最後に、作品で奈美にいちばんに声をかけたリーダーの芹香のように、自分の人生を変えてくれたと感じる人について聞くと、
「是枝裕和監督に会うと運気が上がるんです。煮詰まっているときに必ず監督とのお仕事があって、終わると“う〜ん”っていうのがなくなって、次のお仕事がいろいろ決まり始める。すごい不思議。歩くパワースポットです。

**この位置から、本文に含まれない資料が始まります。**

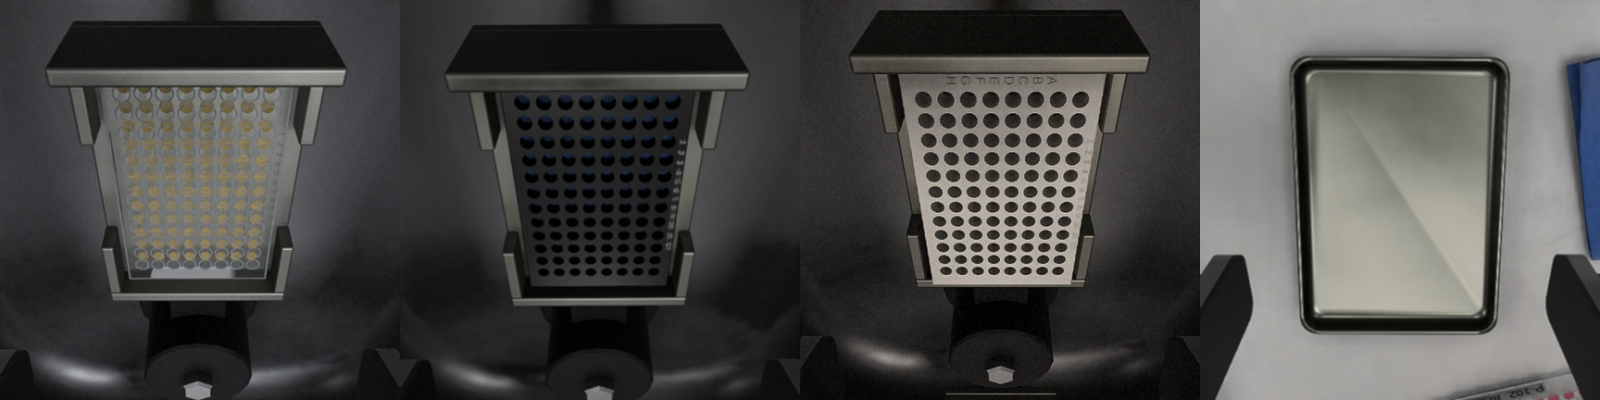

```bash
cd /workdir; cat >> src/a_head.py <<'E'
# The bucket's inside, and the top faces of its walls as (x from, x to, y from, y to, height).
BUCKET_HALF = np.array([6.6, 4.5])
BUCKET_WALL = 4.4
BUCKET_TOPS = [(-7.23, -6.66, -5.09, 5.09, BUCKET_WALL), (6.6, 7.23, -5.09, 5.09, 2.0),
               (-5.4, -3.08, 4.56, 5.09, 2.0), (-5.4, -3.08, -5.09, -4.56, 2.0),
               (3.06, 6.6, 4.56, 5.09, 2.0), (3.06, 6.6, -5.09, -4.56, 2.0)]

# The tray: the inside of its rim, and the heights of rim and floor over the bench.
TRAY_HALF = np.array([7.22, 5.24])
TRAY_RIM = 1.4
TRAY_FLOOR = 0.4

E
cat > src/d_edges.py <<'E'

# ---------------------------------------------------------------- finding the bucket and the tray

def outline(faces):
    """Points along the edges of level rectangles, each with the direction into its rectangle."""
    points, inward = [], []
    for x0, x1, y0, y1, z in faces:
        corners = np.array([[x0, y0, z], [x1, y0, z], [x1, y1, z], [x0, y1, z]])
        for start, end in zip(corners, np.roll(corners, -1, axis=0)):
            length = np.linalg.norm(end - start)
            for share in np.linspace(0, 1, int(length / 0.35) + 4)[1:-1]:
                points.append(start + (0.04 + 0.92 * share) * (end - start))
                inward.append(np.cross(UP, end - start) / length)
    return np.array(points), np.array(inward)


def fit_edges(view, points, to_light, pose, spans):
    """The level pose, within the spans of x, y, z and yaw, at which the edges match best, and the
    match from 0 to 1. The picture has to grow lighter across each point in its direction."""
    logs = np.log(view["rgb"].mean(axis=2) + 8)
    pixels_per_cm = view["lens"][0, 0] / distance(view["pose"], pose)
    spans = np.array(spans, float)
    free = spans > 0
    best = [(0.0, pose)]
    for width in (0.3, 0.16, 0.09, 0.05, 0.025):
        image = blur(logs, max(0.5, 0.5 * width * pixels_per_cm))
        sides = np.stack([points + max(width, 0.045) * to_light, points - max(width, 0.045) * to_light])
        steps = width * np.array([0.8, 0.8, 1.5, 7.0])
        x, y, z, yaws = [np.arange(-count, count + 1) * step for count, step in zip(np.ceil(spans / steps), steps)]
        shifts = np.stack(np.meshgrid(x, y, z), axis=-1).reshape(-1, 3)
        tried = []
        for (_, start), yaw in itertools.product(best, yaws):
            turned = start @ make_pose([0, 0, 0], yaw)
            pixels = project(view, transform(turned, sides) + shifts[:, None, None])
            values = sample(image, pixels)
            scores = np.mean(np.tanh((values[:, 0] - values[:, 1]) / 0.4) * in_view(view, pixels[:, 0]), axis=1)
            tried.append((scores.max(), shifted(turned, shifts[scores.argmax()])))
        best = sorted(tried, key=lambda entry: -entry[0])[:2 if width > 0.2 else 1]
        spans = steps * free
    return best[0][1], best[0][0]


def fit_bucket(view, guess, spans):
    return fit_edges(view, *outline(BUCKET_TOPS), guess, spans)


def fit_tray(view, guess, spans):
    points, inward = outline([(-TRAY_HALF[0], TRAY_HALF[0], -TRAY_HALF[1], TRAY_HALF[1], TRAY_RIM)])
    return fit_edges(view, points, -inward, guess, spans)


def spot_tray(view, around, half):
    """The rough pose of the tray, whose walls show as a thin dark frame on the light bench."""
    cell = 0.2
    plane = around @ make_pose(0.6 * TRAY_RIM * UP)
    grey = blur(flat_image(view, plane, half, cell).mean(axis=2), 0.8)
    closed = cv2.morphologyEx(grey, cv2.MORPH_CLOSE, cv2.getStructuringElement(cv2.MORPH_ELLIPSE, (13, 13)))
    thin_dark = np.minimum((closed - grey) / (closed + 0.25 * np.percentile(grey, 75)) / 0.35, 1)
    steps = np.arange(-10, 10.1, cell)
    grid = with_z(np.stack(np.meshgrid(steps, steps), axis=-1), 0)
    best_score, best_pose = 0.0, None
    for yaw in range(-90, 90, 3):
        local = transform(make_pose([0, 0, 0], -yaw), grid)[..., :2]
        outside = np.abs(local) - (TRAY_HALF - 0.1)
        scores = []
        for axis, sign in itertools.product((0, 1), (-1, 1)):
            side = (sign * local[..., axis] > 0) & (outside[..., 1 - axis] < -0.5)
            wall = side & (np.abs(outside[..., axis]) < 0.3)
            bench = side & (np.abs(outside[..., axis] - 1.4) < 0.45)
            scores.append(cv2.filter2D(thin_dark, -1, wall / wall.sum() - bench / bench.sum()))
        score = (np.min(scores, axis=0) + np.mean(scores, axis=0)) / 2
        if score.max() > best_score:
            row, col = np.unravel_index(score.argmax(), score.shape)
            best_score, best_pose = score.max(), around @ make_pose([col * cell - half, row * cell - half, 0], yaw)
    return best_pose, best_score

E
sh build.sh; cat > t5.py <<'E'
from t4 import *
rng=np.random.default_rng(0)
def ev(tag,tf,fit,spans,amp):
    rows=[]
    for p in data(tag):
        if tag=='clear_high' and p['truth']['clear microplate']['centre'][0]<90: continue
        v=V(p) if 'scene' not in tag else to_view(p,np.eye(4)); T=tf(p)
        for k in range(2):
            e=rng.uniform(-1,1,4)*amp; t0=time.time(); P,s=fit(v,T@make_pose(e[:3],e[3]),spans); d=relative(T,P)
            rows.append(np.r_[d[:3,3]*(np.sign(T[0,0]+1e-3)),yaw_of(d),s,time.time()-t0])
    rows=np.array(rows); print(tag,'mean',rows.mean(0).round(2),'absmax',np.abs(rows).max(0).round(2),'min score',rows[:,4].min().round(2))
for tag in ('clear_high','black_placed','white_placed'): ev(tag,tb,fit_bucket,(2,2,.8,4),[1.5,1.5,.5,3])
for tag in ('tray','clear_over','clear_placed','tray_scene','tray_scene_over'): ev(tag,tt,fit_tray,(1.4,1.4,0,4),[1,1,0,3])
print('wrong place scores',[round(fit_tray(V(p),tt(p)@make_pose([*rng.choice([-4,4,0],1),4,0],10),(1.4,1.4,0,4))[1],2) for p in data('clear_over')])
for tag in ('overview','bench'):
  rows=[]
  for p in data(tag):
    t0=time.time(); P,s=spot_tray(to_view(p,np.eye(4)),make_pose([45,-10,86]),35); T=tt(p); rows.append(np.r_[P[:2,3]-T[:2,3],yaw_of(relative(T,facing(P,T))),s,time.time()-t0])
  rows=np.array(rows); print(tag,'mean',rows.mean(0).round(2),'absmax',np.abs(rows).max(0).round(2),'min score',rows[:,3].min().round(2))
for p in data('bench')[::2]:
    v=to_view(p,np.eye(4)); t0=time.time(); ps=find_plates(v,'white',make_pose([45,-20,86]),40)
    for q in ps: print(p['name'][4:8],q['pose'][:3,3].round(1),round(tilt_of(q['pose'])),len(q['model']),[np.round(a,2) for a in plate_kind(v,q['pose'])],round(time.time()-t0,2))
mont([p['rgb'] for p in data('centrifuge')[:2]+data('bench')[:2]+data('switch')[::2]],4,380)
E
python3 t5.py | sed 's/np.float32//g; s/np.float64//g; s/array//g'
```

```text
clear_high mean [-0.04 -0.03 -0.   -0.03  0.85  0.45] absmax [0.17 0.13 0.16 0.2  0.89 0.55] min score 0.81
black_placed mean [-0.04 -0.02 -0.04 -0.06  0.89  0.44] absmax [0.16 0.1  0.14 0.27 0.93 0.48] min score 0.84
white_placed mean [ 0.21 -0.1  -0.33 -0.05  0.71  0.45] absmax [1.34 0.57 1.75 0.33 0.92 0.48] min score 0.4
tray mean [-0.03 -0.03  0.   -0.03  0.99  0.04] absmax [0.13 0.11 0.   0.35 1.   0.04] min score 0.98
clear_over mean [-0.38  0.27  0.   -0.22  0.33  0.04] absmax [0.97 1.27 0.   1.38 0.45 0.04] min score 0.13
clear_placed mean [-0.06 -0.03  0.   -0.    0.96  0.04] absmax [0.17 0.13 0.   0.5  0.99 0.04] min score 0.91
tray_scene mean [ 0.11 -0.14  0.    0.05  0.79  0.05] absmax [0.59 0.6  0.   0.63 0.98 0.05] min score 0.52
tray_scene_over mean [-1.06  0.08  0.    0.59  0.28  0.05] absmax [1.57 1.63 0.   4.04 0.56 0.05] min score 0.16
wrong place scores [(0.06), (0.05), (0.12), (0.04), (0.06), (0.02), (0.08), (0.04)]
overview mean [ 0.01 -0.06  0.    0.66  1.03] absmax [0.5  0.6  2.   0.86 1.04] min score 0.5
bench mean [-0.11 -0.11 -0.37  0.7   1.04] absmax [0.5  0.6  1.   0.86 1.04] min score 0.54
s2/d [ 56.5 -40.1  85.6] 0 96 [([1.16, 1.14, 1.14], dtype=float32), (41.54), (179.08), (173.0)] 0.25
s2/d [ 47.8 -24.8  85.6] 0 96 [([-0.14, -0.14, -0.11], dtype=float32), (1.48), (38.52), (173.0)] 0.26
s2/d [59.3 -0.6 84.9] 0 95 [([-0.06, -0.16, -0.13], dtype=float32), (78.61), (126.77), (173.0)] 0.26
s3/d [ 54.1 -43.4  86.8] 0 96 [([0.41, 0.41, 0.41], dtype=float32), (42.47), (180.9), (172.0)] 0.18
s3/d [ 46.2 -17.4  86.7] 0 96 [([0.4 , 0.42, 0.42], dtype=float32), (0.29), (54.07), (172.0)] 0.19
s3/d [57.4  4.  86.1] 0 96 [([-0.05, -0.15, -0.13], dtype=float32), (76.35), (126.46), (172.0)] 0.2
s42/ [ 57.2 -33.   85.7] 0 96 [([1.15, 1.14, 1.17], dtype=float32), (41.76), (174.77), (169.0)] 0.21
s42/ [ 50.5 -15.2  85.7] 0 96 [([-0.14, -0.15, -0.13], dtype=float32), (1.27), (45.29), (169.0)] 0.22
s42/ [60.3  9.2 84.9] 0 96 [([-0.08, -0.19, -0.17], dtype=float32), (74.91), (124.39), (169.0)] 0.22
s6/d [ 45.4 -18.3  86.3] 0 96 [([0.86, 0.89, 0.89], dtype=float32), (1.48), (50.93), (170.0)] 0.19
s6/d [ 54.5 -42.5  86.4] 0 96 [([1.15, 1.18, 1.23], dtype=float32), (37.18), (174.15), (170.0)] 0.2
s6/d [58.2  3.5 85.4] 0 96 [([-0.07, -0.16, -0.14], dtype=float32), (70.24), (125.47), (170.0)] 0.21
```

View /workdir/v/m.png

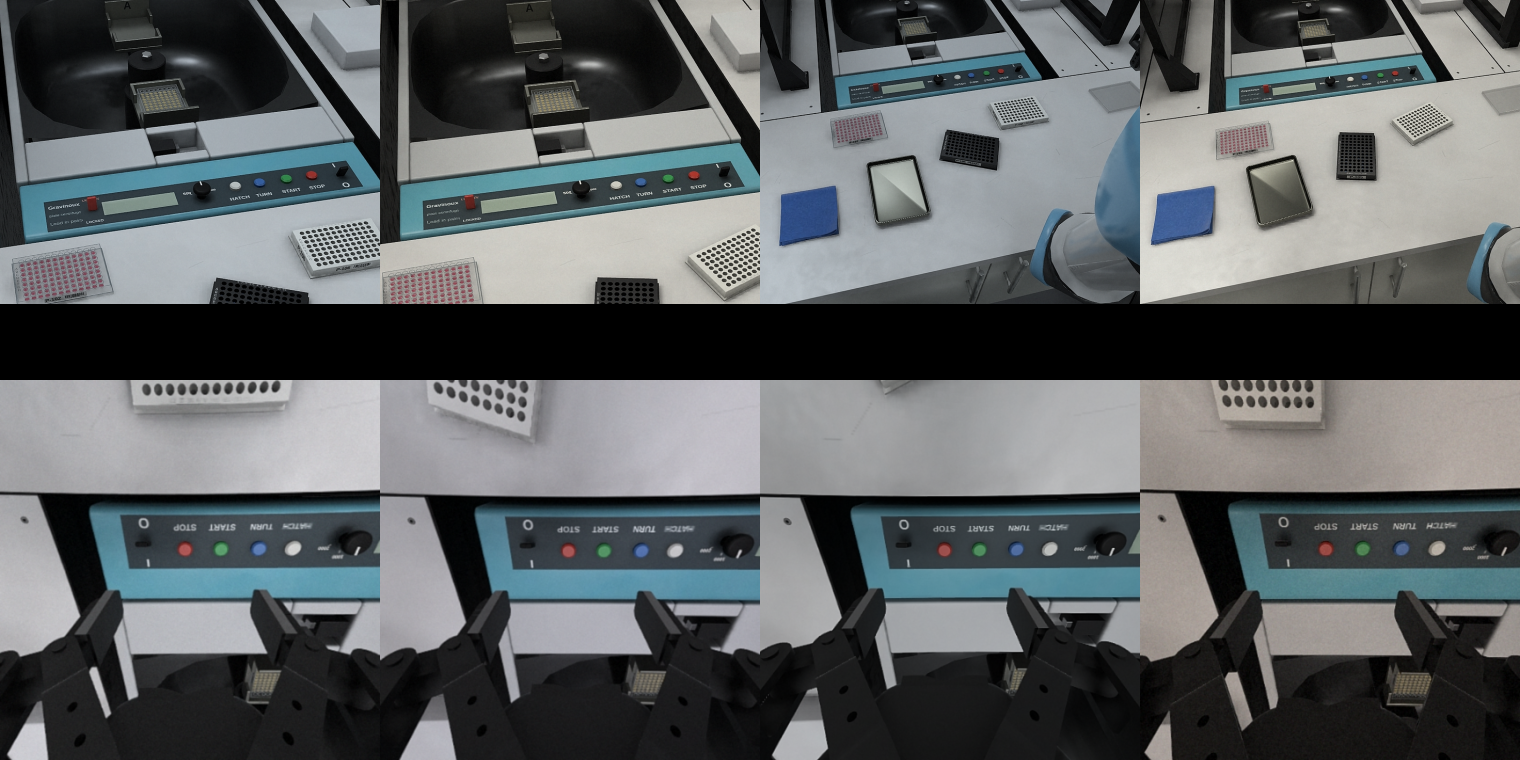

あの女優さん素敵だなとか、このお芝居いいな、いつかできるようになりたいなとは思うけど、今すぐみたいな気持ちはまだなくて。今は、目の前のこと、目の前のことという感覚なんだと思います。吸収できないくらいすごい共演者、監督、作品と巡りあってきました。その出会う運だけは、強い自信があります。本当に、そこだけはありがたいなって思っています」
原作を超えたおでん屋のシーン
「大根監督から「原作を超えた」と唯一、言われたシーンです。奈々役のエラちゃん(池田エライザ)とのシーンで、なんであんなに涙を流したのか自分でもわからなくて。奈々と仲よくなった後のシーンも同じタイミングで撮っていたので、自分の中で感情がうまく作れなくて……。エラちゃんがボロボロ泣くから、それにつられて、なんでこっちまで泣いてるの? って、不思議な気持ちのまま撮影が終わりました。今思えば、その戸惑いがよかったのかもしれません」
20年後の奈美役、篠原涼子との共演
「ずっと『アンフェア』を見ていたので、役柄そのまま、すごくクールで強い女性のイメージだったんです。でも、ご本人はすごく可愛らしく、フワフワした方で。なんか包まれる感じというか、私にしか感じられないものがありました。実は、共演させていただいたシーンを撮ったとき、朝ドラ『なつぞら』(来年4月スタート)をやることが決まったと聞いた直後だったんです。「えーっ!?」みたいな、いろいろな感情が自分の中にありすぎて、それが出て涙に変わって、1日中ずっと泣いていた記憶があります」
20歳の恋
「映画で、奈美は片思いをしています。恋愛って、憧れます。今まで好きになった人がいなかったわけじゃないですが、する暇がなかったです。仲よくなった共演者のみんなと、ごはんに行って恋愛の話もします。みんな忙しいから(彼氏が)いないんです。だから、ラブストーリーの映画を見て満足するんです。私たちには、まだ早いねって言いながら(笑)」
<作品情報>
映画『SUNNY 強い気持ち・強い愛』
8月31日全国ロードショー
夫と娘を支える専業主婦の奈美(篠原涼子)が、高校時代の仲よしグループ・サニーのメンバー芹香(板谷由夏)と再会する。末期がんで余命1か月と宣告された芹香の願いを叶えるために、サニーのメンバーを探し始める奈美。かつての仲間は、再び集結できるのか。